Another death of a singer I had never heard of before touched me this month. Jake Flint, a singer-songwriter in the red dirt sub-genre of country, should have started a tour last Friday. Instead he died in his sleep at the age of 37. The tragic kicker: Flint died a day and a half after his wedding… His widow Brenda wrote: “We should be going through wedding photos but instead I have to pick out clothes to bury my husband in.”
The Perfect Christine
Nothing against the name McVie, but why would you take that name when your birth-name was Perfect, literally. When Christine Perfect married Fleetwood Mac’s John McVie she took his surname, to become Christine McVie — even though she had already enjoyed success with her “maiden” name, as a solo act and as the lead singer of Chicken Shack. With the latter, she had a big hit with a cover of Etta James’ I’d Rather Go Blind. In 1969 and 1970, she was voted female vocalist of the year in the UK music weekly Melody Maker.
Few would have bet on it that Christine McVie would become the first of the classic Fleetwood Mac line-up to die, even though at 79, she was the oldest. She just seemed the most grounded of the lot, the one least likely to overdo the drug and the booze.
Her songwriting contribution to Fleetwood Mac was immense, with songs such as Over My Head, Warm Ways, Say You Love Me, Don’t Stop, Songbird, You Make Loving Fun, Oh Daddy, Think About Me, Love In Store, Hold Me, Little Lies, and Everywhere. On the Fleetwood Mac’s 1988 Greatest Hits album, half of the 16 tracks were written or co-written by Christine McVie. Shhe was the centre of Fleetwood Mac.
Remember Her Name
She should have been a superstar, as a singer, an actress and a dancer. The 1980 film Fame set Irene Cara up for both, with her having already made a mark in the title role of the musical drama Sparkle. She played a central role in Fame, performed the superb title song, sang the showstopper Out Her On My Own, and was part of the other great Fame track, I Sing The Body Electric. Cara was the first singer to perform two Oscar-nominated songs at an Academy Awards show. With her talents and beauty, she should have been the biggest star in the world.
It didn’t go that way. Three years after Fame, Cara had a mega-hit with Flashdance…What A Feeling, one of the great pop sings of the 1980s, which she also co-wrote and for which she won an Oscar. But again, the huge success didn’t translate into great, well, fame. In 1984 she had a final US Top 10 hit, with the mediocre Breakdance. Her total US chart history: Three Top 10 hits, two Top 20s, one Top 40, two Top 100s.

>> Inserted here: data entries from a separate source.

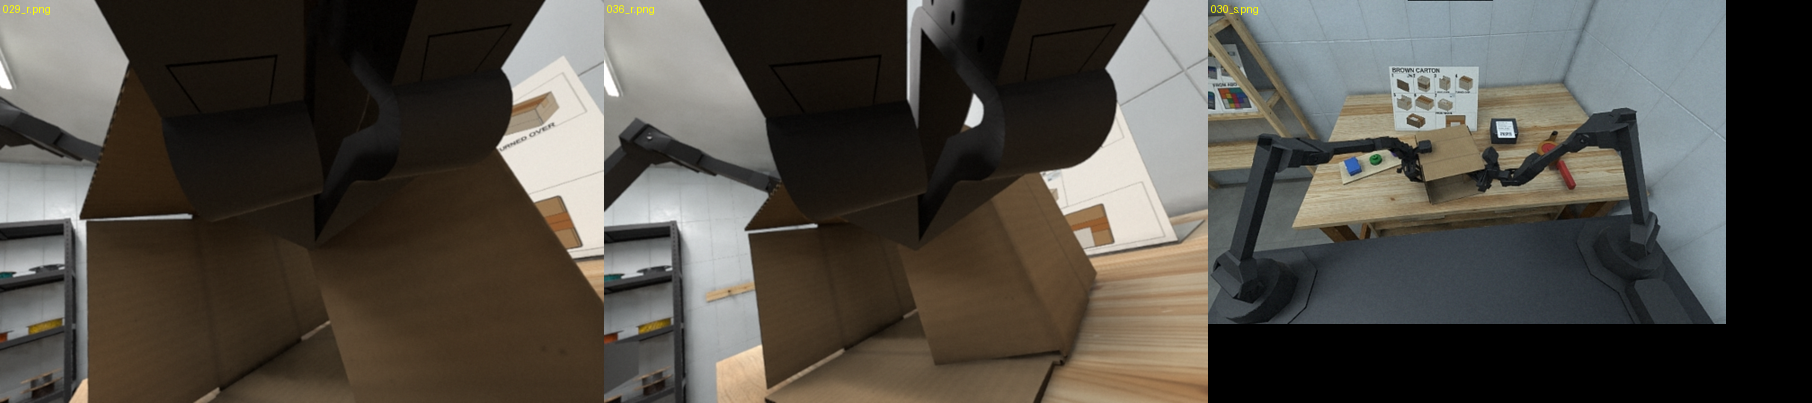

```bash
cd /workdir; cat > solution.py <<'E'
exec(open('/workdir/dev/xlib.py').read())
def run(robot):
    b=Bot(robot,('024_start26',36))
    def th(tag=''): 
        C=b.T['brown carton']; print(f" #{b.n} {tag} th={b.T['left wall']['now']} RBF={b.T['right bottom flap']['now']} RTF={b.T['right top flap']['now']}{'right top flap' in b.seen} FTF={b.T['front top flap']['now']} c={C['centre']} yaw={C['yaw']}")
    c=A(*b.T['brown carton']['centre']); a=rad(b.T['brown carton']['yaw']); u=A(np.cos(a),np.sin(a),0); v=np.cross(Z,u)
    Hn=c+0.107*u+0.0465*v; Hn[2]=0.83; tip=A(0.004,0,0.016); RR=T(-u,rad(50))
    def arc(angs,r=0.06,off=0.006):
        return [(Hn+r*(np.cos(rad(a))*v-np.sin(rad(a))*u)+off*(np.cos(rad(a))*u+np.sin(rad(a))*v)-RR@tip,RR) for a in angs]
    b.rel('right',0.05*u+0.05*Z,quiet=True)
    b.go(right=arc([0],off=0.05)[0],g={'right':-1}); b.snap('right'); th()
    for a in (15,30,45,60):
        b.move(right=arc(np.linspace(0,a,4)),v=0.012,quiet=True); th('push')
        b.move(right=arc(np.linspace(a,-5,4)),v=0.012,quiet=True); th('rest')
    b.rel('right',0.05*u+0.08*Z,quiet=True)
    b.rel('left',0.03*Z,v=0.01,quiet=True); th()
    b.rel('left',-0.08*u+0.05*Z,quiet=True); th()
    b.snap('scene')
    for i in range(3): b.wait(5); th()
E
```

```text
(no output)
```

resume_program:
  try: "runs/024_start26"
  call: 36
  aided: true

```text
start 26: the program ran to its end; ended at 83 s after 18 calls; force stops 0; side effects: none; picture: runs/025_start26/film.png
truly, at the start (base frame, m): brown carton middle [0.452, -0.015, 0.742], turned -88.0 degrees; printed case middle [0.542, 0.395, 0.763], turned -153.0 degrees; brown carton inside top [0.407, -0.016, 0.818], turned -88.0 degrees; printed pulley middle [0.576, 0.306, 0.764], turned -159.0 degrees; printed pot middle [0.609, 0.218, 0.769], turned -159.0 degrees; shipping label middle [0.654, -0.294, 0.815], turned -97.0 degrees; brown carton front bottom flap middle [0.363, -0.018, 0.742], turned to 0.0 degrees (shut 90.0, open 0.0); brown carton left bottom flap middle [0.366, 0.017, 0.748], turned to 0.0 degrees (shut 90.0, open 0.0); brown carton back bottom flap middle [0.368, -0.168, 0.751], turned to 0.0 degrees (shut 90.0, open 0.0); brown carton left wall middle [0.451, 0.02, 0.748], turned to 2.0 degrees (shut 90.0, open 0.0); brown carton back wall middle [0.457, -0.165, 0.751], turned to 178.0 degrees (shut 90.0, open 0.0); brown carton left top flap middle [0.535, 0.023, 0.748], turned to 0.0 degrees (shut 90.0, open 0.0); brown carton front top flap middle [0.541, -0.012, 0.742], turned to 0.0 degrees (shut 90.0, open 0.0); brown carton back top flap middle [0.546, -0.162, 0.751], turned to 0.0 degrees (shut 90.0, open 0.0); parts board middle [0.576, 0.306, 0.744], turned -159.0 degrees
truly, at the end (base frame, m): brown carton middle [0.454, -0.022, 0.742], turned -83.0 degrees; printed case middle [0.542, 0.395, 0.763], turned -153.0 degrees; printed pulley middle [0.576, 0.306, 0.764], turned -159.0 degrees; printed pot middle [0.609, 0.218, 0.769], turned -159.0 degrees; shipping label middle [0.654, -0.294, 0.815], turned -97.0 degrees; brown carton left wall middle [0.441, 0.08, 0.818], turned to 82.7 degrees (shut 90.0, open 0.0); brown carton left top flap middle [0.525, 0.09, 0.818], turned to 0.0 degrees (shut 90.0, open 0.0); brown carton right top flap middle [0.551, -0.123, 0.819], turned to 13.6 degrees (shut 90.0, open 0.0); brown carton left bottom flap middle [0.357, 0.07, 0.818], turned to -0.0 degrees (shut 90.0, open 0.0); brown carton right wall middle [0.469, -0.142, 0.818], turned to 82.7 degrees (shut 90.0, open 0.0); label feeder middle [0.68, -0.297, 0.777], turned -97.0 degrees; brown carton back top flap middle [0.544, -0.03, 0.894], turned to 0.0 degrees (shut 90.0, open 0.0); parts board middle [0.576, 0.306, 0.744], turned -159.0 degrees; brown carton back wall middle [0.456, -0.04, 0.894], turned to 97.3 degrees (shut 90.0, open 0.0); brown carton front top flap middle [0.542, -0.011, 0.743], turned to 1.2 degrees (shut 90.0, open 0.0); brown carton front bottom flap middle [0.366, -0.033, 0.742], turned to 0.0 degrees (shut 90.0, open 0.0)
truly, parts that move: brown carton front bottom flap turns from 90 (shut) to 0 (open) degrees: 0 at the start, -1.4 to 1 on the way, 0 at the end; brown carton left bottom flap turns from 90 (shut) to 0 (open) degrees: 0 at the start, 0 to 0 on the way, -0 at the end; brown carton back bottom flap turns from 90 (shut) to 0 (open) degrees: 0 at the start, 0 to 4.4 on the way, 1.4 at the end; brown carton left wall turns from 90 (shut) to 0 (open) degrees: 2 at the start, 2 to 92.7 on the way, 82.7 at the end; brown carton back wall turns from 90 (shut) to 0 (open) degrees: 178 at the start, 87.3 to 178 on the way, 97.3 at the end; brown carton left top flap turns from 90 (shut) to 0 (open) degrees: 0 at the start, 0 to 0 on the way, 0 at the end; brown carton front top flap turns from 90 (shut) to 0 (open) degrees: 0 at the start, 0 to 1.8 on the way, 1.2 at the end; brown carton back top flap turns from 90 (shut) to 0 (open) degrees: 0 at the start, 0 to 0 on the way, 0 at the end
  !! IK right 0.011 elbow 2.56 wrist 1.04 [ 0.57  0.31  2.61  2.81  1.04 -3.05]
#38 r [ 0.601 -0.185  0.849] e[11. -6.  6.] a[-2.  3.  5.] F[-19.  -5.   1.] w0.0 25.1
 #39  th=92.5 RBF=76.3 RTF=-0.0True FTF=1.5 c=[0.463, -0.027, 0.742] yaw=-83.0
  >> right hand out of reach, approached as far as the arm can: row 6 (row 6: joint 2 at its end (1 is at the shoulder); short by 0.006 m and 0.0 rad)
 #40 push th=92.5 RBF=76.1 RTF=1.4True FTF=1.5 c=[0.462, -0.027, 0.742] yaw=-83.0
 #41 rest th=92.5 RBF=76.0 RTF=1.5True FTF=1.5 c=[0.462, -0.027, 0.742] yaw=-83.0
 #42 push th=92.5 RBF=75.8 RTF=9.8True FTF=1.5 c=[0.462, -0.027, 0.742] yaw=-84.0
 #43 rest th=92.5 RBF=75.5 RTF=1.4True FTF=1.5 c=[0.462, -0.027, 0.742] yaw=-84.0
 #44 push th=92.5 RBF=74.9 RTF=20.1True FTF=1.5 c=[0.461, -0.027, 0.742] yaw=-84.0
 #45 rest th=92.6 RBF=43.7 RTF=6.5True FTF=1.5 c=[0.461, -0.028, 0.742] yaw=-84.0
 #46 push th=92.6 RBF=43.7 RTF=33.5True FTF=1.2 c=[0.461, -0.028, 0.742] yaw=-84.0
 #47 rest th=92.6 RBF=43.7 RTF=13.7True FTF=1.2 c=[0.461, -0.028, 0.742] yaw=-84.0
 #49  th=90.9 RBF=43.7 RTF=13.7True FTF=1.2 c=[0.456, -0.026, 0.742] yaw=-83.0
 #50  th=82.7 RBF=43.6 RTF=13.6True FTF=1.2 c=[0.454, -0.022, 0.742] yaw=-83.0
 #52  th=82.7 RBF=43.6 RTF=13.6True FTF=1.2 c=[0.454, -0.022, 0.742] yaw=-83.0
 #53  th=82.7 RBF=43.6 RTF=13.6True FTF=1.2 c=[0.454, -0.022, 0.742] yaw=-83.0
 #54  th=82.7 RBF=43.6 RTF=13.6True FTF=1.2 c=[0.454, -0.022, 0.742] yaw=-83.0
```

Because of a long-running law suit with her record label over unpaid royalties (which she eventually won, after eight years), Cara was effectively blacklisted, with RSO — the label for which she had helped make so much money through the Fame soundtrack — sending out threatening letters to other labels, warning them off Cara. Her recording career ground to a halt after her 1987 Carasmatic album, until in 2011 she formed an R&B group called Hot Caramel, with whom she released one CD. Cara also recorded in Spanish (she was half-black Cuban, half-Puerto Rican). Before she was blackballed, she appeared in a few movies, contributed to soundtracks, and did backing vocals. In the 1990s, she had a few minor dance hits in Europe
The Black Monroe
In the 1950s, Joyce Bryant was known as the “Black Marilyn Monroe”, and inspired singers like Etta James to play with sexuality in their music. Born in 1928, Bryant made her mark as a nightclub singer in the 1940s. One night she decided to paint her hair silver in a bid to upstage Josephine Baker. It became her trademark. A young woman of great courage, she broke the colour barsin Miami when she performed at a whites-only club, despite threats and the KKK burning her in effigy.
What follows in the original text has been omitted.